Hexaware uses AI to defend banks against sophisticated cyber threats

Financial institutions are confronting a rapidly evolving threat landscape where malicious actors increasingly leverage artificial intelligence to execute sophisticated cyberattacks. These AI-powered threats are designed to bypass traditional security measures, creating significant risks of financial loss, data breaches, and reputational damage. To counter these advanced methods, technology firms are developing equally sophisticated AI-driven defense systems designed to protect the core functions of banking.

In response to this escalating battle, companies like Hexaware Technologies are positioning themselves as crucial partners for banks, particularly for mid-market clients seeking to modernize their defenses. By adopting an “AI-first” approach, Hexaware aims to provide a more dynamic and predictive security framework. This strategy moves beyond static, rule-based systems to a model that learns and adapts to new threats in real time. One of the core components of this approach is a “Trust Framework” that monitors behavioral patterns to identify and neutralize unusual activity before it can cause harm.

The Evolving Threat Landscape

The nature of cyber threats against the financial sector has shifted dramatically with the advent of accessible AI. Attackers now use AI to enhance every stage of an attack, from identifying vulnerabilities to exfiltrating data. Phishing schemes, for instance, are no longer characterized by obvious errors; generative AI can create highly convincing, personalized emails, websites, and even deepfake audio to impersonate customers or bank employees, making social engineering attacks more successful. This allows malicious actors to manipulate automated fraud reporting systems and adapt their attack methods in real time to evade detection.

Beyond fraud, adversaries are using “adversarial AI” to directly attack the machine learning models that banks themselves use for defense. These techniques include “poisoning attacks,” where falsified data is injected into a model’s training set to compromise its accuracy, and “evasion attacks,” which make subtle changes to input data to trick a system into making an incorrect prediction, such as approving a fraudulent transaction. These methods represent a significant escalation, turning a bank’s own technological strengths into potential vulnerabilities and threatening the integrity of everything from credit scoring to transaction monitoring.

An AI-First Defensive Strategy

To combat AI-driven attacks, financial institutions are shifting from traditional, reactive cybersecurity measures to a proactive, AI-first strategy. This approach leverages machine learning and behavioral analytics to anticipate and identify threats before they can execute. Unlike legacy systems that rely on known threat signatures and predefined rules, AI-powered defenses can detect novel and zero-day exploits by focusing on anomalous behavior rather than specific attack methods. This allows security systems to learn from every data interaction, continuously improving their ability to distinguish between legitimate and malicious activities.

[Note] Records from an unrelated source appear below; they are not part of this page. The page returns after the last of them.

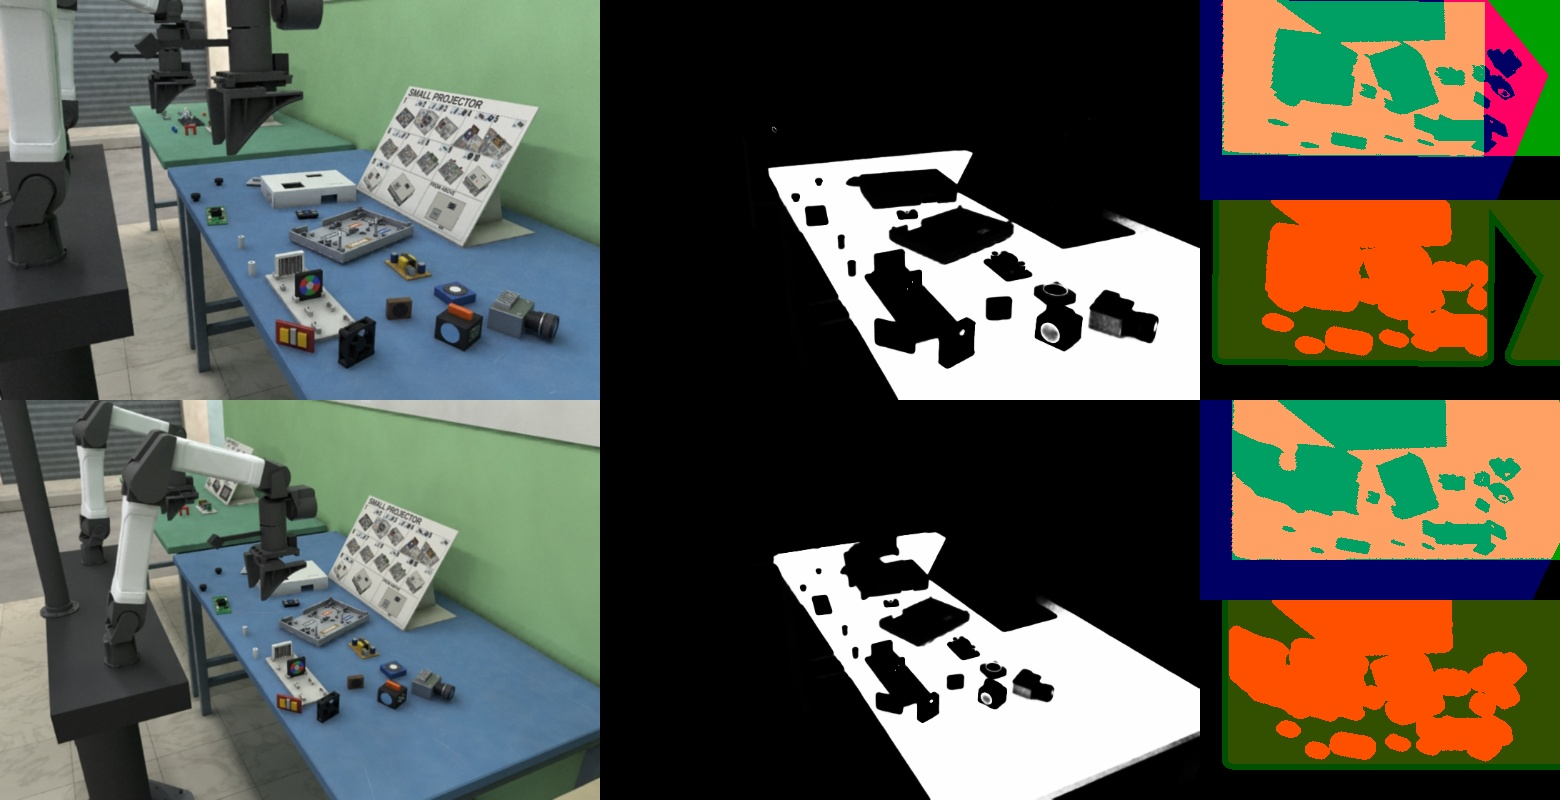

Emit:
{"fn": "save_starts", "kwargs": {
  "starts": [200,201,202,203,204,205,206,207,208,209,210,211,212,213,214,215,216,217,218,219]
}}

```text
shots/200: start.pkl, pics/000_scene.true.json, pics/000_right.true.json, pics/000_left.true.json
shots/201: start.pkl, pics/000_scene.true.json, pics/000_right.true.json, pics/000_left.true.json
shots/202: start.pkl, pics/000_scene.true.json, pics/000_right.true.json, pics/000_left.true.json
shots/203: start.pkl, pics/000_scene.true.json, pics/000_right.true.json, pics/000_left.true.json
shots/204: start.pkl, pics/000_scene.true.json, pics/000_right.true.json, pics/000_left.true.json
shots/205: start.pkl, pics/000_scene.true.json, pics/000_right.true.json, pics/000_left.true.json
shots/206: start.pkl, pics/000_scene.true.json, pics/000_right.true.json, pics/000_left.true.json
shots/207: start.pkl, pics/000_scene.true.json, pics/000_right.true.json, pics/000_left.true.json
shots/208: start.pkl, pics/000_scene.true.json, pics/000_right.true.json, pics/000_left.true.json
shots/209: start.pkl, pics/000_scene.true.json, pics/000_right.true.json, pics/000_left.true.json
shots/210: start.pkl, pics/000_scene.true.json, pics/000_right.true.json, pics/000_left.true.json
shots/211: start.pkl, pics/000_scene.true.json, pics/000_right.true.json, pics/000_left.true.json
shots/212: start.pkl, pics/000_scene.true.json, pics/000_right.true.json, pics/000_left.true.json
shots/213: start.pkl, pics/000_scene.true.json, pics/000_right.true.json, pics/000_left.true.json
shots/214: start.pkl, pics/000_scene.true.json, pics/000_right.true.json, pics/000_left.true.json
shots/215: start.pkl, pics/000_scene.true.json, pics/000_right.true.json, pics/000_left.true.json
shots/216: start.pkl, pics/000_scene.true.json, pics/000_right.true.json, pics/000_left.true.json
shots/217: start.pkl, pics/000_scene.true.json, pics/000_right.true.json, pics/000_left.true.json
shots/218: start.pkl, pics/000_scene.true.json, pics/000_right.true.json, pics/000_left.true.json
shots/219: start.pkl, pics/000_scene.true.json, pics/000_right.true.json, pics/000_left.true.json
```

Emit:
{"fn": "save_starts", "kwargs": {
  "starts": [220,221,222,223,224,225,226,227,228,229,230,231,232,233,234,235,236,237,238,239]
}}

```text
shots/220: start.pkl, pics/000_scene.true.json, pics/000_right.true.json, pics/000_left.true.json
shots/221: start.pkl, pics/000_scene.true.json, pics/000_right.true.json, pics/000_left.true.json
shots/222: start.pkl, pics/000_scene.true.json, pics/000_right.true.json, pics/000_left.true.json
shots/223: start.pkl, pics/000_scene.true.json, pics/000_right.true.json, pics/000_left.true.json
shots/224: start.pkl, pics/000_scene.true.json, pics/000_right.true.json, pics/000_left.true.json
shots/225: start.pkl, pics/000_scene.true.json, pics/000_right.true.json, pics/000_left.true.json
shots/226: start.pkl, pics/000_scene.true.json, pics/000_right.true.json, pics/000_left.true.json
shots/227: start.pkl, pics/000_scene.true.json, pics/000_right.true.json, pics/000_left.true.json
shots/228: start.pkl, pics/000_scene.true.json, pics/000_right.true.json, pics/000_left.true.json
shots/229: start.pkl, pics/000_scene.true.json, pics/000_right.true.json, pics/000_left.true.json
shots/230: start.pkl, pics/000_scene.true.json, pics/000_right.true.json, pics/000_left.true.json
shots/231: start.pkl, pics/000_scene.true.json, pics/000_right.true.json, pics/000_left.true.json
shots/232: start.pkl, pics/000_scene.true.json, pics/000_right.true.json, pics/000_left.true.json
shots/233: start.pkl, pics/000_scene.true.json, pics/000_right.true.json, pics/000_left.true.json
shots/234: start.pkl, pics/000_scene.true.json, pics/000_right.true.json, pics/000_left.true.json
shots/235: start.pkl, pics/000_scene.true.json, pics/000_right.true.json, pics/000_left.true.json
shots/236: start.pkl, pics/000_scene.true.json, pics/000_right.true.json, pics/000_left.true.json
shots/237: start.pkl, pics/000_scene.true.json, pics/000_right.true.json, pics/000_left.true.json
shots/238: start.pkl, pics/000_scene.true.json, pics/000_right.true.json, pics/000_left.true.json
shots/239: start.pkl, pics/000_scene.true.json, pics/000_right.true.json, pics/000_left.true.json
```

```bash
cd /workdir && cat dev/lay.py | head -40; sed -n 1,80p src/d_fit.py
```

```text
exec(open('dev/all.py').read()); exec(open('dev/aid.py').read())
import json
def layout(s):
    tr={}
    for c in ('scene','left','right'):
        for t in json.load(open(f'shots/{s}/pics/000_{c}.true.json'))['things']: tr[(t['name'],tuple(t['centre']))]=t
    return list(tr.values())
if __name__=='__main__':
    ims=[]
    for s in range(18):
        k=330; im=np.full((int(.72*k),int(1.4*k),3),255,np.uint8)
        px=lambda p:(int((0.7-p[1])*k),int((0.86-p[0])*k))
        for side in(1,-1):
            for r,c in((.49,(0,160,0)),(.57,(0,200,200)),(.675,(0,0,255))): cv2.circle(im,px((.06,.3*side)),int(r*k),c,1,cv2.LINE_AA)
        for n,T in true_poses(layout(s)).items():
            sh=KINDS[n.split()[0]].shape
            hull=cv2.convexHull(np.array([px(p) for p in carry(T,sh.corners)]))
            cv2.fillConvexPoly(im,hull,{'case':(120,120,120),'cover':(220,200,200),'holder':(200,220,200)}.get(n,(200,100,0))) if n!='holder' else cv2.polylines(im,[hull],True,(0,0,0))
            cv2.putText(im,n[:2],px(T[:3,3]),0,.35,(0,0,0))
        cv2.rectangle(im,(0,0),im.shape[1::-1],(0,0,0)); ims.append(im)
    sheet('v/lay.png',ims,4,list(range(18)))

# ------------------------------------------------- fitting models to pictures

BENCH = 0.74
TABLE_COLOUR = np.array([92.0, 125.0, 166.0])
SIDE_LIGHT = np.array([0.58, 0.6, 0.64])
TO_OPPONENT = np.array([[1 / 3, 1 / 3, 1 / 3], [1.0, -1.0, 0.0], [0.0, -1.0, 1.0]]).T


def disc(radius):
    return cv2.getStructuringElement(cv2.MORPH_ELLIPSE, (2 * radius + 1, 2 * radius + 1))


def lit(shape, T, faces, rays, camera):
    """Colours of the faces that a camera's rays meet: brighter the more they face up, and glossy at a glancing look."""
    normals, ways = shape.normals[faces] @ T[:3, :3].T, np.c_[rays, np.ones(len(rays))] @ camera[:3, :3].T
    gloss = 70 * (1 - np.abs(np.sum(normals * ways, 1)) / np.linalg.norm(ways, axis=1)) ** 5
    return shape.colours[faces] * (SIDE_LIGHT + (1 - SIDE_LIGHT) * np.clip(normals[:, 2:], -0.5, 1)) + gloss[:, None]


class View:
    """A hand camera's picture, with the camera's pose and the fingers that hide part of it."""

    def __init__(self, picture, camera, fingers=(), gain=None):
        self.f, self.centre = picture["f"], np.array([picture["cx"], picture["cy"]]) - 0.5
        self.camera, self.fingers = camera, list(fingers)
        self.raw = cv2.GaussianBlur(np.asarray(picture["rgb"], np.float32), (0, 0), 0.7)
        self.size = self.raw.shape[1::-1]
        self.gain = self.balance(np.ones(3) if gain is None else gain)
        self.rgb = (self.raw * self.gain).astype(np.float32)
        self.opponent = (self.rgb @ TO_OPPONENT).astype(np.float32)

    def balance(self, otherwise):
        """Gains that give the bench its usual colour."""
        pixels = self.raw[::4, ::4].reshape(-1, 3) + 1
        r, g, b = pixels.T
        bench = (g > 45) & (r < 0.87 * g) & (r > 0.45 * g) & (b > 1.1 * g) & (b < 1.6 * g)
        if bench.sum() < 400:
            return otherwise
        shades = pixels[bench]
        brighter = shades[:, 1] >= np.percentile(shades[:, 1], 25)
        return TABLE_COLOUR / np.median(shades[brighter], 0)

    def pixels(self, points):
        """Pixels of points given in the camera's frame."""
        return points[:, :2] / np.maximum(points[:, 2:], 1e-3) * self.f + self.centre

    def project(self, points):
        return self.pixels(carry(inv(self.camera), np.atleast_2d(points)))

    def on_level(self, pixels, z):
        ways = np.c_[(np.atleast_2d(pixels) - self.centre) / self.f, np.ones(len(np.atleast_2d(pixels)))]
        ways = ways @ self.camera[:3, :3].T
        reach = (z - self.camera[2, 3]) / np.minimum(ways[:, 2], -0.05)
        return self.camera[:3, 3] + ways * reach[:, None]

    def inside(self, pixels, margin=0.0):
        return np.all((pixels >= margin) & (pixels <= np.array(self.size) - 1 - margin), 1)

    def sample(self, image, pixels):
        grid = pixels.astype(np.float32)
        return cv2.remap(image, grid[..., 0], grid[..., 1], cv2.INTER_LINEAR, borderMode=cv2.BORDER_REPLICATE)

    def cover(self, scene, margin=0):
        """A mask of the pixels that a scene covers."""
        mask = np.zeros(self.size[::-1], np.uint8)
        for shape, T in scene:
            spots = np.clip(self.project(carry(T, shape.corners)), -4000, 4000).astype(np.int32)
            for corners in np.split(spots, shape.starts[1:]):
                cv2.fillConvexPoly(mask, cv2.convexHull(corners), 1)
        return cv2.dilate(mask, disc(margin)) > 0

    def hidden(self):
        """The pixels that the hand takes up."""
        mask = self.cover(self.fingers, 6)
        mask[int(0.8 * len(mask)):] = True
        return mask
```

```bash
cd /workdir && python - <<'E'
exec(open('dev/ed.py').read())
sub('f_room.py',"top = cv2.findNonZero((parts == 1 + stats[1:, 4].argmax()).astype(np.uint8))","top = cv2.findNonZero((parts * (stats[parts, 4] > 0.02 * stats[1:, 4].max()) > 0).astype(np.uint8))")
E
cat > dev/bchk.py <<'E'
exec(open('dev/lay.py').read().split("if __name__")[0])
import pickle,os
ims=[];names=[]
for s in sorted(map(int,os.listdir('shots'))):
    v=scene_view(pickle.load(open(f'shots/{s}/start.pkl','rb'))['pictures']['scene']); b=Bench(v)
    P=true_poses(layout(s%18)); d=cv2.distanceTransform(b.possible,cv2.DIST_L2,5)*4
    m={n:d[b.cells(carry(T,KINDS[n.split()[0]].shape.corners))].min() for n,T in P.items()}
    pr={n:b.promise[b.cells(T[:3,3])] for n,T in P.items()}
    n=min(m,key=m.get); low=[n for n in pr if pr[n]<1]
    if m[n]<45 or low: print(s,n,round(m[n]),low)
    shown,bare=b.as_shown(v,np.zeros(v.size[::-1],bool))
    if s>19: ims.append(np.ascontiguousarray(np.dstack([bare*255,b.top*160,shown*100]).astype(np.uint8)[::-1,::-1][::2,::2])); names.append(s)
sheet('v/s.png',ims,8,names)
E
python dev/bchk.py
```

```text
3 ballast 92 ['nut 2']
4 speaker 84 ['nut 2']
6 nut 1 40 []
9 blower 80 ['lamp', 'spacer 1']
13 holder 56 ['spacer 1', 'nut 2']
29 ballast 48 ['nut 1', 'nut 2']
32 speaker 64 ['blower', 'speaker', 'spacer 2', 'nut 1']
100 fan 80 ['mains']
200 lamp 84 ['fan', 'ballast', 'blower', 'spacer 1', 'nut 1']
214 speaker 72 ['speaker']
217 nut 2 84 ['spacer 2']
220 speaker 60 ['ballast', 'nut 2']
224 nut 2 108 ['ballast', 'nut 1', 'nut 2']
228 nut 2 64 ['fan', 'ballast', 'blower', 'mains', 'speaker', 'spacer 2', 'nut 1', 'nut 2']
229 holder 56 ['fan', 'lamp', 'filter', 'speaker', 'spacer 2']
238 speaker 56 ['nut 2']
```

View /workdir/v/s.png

As noted by Ravishankar Subramanian, Executive Vice President & Global Head of Banking Solutions at Hexaware, the power of AI is being used to “hack into banks’ networks, impersonate people and also impersonate transactions.” The defense, therefore, must be equally intelligent and adaptive. An AI-first model integrates security into the entire banking infrastructure, using predictive analytics to identify potential risks and automate responses, thereby reducing the reliance on manual intervention and minimizing the window of opportunity for attackers.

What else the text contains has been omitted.